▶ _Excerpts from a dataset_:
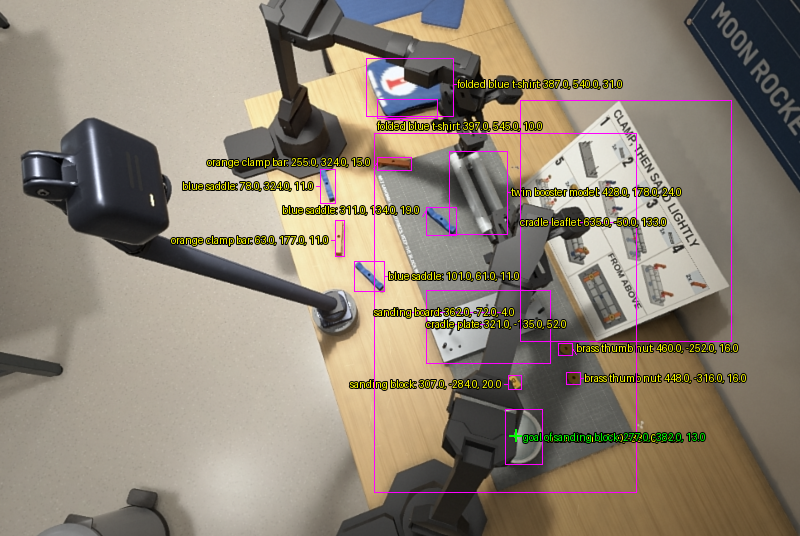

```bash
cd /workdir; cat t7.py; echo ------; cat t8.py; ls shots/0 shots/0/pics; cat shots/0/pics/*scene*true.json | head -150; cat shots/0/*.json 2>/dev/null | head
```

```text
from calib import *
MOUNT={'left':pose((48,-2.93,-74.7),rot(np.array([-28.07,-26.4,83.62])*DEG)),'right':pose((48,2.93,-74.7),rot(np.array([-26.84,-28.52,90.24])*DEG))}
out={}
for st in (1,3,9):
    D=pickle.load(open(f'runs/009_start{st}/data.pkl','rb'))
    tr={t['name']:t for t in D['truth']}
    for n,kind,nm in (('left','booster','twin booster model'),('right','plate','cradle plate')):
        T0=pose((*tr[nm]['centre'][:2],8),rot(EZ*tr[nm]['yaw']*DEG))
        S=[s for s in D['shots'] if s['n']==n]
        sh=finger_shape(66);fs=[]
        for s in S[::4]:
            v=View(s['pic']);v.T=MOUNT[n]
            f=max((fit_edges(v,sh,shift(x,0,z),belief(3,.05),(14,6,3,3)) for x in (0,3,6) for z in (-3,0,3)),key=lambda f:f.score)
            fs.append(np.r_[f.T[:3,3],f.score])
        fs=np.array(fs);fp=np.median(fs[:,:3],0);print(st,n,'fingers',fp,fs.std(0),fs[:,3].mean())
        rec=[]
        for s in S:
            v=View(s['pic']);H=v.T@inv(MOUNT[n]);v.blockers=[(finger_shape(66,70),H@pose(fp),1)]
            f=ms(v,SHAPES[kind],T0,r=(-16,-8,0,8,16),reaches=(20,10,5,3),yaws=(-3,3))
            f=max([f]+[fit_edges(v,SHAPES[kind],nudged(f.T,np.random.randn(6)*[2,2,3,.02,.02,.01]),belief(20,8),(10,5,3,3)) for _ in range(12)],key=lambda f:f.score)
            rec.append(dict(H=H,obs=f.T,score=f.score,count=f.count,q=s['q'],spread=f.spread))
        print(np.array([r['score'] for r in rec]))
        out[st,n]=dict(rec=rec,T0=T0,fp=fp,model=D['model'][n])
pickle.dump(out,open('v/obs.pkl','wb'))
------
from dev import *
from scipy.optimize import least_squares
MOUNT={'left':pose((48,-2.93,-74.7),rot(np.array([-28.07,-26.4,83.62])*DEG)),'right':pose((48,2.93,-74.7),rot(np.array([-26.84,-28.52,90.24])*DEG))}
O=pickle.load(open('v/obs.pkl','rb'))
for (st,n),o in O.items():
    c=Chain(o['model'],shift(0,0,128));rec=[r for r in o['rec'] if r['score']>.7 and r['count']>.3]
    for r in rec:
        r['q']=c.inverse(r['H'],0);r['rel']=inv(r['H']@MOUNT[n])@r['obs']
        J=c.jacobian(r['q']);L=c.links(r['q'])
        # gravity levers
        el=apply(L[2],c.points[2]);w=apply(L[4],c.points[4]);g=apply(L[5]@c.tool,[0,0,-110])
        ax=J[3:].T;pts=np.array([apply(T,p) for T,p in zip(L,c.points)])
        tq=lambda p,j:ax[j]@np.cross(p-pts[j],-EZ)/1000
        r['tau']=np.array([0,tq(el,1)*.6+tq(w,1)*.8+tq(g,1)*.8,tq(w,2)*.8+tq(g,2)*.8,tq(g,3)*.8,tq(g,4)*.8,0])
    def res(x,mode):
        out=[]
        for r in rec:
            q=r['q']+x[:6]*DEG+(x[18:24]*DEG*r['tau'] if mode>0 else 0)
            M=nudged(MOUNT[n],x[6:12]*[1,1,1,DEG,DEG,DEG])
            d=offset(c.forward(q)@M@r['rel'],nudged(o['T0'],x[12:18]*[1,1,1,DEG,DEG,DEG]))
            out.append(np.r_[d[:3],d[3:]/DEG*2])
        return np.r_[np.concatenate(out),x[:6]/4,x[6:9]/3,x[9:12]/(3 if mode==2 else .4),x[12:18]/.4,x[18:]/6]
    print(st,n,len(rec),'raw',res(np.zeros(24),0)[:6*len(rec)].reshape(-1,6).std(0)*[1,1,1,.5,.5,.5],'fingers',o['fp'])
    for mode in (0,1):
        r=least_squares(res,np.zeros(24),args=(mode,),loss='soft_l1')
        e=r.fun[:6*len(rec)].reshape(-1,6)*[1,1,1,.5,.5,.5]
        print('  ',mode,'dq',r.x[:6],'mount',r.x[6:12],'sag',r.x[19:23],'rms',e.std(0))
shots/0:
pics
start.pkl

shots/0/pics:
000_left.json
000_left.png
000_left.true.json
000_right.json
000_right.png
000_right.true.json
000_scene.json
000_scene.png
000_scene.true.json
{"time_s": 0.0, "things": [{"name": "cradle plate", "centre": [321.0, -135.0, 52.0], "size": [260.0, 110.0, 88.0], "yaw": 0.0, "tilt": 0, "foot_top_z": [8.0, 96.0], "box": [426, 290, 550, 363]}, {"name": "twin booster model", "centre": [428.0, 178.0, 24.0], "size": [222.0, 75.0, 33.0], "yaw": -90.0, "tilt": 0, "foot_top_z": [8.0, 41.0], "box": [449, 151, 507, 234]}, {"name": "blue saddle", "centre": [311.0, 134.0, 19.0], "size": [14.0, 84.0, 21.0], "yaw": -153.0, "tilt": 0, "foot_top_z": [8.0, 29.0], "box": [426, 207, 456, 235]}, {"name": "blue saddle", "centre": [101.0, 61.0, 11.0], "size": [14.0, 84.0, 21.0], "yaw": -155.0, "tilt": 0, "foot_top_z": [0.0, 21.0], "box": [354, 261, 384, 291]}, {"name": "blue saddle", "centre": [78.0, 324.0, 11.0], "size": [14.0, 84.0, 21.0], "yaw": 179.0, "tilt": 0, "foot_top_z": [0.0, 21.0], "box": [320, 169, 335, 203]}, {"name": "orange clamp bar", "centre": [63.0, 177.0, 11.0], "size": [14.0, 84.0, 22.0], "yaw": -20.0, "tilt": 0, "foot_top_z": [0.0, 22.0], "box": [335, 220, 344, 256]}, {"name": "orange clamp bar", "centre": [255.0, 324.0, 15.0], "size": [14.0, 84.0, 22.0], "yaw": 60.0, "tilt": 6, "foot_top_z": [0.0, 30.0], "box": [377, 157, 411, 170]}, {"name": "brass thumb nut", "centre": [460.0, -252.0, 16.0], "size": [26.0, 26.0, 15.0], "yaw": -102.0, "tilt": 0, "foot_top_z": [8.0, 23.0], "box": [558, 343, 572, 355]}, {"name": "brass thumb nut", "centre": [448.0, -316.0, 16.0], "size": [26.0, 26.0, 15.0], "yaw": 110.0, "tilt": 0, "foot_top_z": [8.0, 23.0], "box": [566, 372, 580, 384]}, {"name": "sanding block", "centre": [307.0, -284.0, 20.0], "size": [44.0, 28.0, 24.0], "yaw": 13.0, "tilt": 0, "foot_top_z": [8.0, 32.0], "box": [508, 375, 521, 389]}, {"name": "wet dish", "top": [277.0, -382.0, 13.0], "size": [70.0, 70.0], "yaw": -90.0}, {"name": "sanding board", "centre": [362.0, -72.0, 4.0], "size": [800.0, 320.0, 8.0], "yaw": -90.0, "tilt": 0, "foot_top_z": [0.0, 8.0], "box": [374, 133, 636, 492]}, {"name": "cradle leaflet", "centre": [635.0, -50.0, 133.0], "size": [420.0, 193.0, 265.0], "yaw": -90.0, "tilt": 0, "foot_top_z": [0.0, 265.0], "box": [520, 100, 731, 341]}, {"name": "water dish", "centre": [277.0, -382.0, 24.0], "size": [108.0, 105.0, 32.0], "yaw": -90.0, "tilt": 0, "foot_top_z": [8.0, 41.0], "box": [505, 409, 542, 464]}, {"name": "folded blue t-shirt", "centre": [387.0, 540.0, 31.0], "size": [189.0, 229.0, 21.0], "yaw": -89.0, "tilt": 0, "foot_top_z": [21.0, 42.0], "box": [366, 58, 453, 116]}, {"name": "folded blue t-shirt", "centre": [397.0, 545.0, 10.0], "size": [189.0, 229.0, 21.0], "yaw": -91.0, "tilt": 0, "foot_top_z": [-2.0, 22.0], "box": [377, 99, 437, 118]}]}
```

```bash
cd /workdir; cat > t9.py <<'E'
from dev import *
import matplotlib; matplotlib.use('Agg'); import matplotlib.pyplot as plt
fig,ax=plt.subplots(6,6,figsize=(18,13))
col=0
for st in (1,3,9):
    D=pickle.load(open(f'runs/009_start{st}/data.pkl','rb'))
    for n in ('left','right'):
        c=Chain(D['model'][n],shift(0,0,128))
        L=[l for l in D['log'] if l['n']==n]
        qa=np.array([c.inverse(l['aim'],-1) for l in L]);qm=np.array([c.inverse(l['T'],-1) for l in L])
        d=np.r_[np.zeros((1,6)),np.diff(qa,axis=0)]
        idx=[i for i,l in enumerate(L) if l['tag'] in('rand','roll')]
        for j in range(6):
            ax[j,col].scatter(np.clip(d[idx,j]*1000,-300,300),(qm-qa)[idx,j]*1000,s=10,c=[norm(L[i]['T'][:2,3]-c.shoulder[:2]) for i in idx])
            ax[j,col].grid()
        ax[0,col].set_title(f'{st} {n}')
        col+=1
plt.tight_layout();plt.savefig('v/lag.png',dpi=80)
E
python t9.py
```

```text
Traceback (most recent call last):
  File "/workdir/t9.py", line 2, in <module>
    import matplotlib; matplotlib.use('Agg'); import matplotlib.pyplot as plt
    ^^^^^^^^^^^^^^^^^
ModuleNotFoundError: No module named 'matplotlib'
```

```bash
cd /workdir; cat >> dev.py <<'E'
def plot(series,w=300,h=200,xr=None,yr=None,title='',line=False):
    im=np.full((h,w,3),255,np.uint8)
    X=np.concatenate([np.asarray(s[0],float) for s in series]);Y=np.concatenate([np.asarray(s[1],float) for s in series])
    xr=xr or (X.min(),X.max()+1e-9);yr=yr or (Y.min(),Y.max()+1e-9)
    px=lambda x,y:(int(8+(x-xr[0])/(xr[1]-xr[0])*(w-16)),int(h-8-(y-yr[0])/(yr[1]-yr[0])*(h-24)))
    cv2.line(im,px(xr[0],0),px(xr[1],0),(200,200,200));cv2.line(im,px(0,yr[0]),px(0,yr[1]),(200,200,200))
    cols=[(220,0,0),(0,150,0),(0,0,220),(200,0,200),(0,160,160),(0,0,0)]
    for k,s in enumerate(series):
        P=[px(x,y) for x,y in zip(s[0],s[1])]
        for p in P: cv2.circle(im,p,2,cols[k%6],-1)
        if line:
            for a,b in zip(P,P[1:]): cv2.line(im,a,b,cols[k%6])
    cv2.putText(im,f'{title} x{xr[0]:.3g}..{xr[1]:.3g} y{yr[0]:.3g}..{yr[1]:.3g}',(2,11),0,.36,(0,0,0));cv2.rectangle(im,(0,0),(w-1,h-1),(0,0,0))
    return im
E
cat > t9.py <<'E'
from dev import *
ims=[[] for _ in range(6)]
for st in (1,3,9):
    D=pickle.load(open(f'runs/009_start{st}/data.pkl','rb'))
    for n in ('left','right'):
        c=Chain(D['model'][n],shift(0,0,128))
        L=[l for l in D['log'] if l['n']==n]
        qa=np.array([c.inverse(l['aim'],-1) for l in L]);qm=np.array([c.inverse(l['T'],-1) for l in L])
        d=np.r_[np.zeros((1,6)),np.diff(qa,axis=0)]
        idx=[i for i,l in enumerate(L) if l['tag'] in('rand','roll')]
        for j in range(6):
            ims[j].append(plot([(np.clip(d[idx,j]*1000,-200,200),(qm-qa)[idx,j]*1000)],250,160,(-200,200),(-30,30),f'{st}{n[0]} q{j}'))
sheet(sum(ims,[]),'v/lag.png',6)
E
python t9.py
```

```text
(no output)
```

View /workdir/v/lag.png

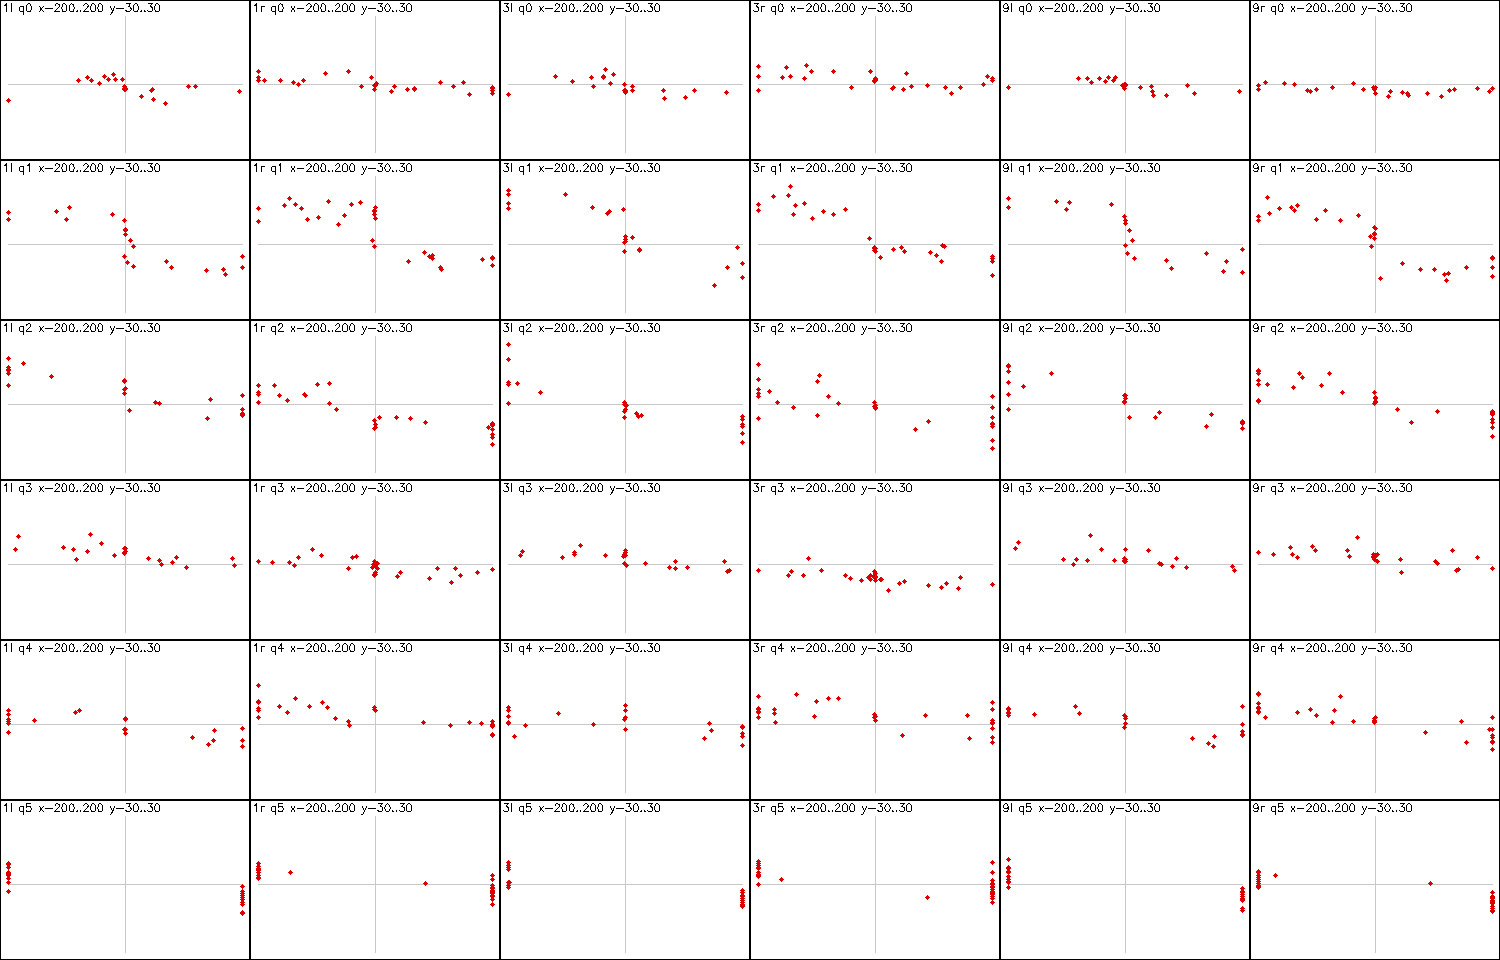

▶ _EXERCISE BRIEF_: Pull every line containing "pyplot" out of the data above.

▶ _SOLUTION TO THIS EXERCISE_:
import matplotlib; matplotlib.use('Agg'); import matplotlib.pyplot as plt
    import matplotlib; matplotlib.use('Agg'); import matplotlib.pyplot as plt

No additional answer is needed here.